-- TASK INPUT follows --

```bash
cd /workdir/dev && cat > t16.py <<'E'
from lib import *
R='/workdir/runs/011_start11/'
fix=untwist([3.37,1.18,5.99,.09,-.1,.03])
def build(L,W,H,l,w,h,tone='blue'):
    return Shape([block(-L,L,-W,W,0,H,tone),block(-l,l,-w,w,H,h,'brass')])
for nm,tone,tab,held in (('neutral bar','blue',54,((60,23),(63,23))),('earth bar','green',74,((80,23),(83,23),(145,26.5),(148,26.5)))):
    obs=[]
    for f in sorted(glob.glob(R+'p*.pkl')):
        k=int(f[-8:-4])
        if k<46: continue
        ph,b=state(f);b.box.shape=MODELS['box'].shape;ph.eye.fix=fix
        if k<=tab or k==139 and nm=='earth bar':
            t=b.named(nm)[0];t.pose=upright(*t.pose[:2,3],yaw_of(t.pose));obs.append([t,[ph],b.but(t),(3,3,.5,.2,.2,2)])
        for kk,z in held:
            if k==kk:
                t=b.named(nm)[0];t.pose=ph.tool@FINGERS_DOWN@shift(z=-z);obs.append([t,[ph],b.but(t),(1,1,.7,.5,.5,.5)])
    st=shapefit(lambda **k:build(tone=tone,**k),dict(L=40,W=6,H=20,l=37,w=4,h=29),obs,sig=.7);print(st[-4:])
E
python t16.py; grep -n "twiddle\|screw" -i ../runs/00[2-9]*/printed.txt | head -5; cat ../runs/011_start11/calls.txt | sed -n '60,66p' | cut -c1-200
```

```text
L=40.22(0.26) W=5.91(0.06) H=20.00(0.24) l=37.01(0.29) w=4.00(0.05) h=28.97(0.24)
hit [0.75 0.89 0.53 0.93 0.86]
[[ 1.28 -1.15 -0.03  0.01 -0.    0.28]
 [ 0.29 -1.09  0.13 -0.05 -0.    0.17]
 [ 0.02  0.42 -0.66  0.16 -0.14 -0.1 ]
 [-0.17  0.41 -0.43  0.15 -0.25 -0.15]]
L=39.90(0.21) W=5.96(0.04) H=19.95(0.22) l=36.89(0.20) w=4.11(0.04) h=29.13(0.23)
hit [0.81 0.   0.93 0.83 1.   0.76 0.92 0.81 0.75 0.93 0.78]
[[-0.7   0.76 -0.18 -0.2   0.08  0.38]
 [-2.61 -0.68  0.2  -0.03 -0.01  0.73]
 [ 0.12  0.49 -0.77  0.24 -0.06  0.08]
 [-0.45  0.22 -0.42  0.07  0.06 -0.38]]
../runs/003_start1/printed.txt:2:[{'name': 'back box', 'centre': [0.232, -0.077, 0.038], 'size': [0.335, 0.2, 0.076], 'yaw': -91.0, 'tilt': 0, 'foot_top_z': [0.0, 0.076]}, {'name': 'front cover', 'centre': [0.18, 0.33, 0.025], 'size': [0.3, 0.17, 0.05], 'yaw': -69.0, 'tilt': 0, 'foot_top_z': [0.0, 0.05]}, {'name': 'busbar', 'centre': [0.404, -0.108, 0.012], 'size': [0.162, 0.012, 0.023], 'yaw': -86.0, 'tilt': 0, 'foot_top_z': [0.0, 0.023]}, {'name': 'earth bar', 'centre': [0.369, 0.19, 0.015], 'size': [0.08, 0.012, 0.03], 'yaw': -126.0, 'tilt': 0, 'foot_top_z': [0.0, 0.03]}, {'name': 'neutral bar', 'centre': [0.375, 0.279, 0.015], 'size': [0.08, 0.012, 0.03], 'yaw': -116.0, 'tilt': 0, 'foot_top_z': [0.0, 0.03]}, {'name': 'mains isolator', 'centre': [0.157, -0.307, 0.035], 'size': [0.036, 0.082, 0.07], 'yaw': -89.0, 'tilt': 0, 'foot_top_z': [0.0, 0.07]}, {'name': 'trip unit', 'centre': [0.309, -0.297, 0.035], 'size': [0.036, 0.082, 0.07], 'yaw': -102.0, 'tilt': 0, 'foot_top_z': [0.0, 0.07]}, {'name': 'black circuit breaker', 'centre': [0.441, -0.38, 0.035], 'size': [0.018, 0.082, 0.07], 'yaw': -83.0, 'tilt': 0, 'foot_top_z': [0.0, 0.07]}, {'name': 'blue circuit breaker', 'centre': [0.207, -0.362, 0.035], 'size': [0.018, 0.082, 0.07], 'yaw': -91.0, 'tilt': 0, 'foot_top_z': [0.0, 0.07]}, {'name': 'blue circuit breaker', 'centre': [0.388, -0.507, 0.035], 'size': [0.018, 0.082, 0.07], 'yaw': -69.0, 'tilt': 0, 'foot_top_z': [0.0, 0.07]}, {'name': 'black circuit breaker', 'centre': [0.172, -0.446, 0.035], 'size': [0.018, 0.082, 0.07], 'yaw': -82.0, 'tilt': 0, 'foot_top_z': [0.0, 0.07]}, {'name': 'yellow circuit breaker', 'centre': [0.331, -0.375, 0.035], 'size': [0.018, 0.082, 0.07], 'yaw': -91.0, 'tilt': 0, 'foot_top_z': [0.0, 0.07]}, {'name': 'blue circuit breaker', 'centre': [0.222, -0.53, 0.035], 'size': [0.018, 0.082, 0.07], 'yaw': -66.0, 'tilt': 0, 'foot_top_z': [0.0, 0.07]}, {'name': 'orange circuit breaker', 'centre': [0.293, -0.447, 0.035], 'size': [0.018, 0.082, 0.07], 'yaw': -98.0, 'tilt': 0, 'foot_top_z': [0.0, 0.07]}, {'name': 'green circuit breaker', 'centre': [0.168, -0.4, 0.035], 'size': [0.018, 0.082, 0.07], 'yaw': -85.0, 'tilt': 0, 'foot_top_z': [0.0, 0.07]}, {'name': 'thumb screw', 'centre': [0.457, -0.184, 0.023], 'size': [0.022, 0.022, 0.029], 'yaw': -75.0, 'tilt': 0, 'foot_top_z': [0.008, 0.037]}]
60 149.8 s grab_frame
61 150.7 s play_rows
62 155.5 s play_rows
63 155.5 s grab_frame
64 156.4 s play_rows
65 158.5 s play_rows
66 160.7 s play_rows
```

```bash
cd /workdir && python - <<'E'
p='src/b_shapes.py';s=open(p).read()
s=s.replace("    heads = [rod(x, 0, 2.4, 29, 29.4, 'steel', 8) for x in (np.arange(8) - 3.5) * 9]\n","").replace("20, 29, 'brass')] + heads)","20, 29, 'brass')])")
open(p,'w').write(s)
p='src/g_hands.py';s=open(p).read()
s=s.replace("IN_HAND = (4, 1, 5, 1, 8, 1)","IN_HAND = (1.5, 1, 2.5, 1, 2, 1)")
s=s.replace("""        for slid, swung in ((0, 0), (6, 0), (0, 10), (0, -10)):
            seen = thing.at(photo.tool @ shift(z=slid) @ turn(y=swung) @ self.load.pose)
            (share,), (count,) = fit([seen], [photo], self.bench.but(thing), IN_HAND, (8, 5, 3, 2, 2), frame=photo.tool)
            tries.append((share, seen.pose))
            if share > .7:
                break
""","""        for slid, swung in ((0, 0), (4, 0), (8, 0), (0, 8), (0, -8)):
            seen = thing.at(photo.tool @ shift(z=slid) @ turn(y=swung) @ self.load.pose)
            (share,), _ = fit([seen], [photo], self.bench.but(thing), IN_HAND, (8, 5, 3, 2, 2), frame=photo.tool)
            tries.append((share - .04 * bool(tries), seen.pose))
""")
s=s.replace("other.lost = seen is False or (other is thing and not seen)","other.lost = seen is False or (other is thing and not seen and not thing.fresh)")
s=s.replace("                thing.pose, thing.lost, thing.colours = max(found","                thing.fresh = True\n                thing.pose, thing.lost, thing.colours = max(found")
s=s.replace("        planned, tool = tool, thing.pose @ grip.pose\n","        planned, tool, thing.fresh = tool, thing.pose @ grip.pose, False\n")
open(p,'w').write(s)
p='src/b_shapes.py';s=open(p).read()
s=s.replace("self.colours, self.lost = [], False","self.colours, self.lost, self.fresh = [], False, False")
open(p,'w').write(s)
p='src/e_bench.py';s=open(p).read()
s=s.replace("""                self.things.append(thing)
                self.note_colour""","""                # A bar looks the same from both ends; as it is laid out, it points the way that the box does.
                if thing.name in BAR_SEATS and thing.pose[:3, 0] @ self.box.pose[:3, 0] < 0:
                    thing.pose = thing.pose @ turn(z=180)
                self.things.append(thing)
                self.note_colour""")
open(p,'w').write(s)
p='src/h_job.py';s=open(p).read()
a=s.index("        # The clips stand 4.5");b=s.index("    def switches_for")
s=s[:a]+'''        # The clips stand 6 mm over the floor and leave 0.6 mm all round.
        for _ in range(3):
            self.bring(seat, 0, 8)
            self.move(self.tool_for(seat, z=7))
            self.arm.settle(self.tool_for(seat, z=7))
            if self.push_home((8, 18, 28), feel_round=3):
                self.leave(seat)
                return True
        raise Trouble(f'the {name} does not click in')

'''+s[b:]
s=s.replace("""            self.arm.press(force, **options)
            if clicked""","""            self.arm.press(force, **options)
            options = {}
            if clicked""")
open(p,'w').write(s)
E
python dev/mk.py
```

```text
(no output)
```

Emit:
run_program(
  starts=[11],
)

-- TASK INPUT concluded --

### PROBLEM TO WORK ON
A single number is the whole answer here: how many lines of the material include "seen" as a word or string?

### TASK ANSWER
7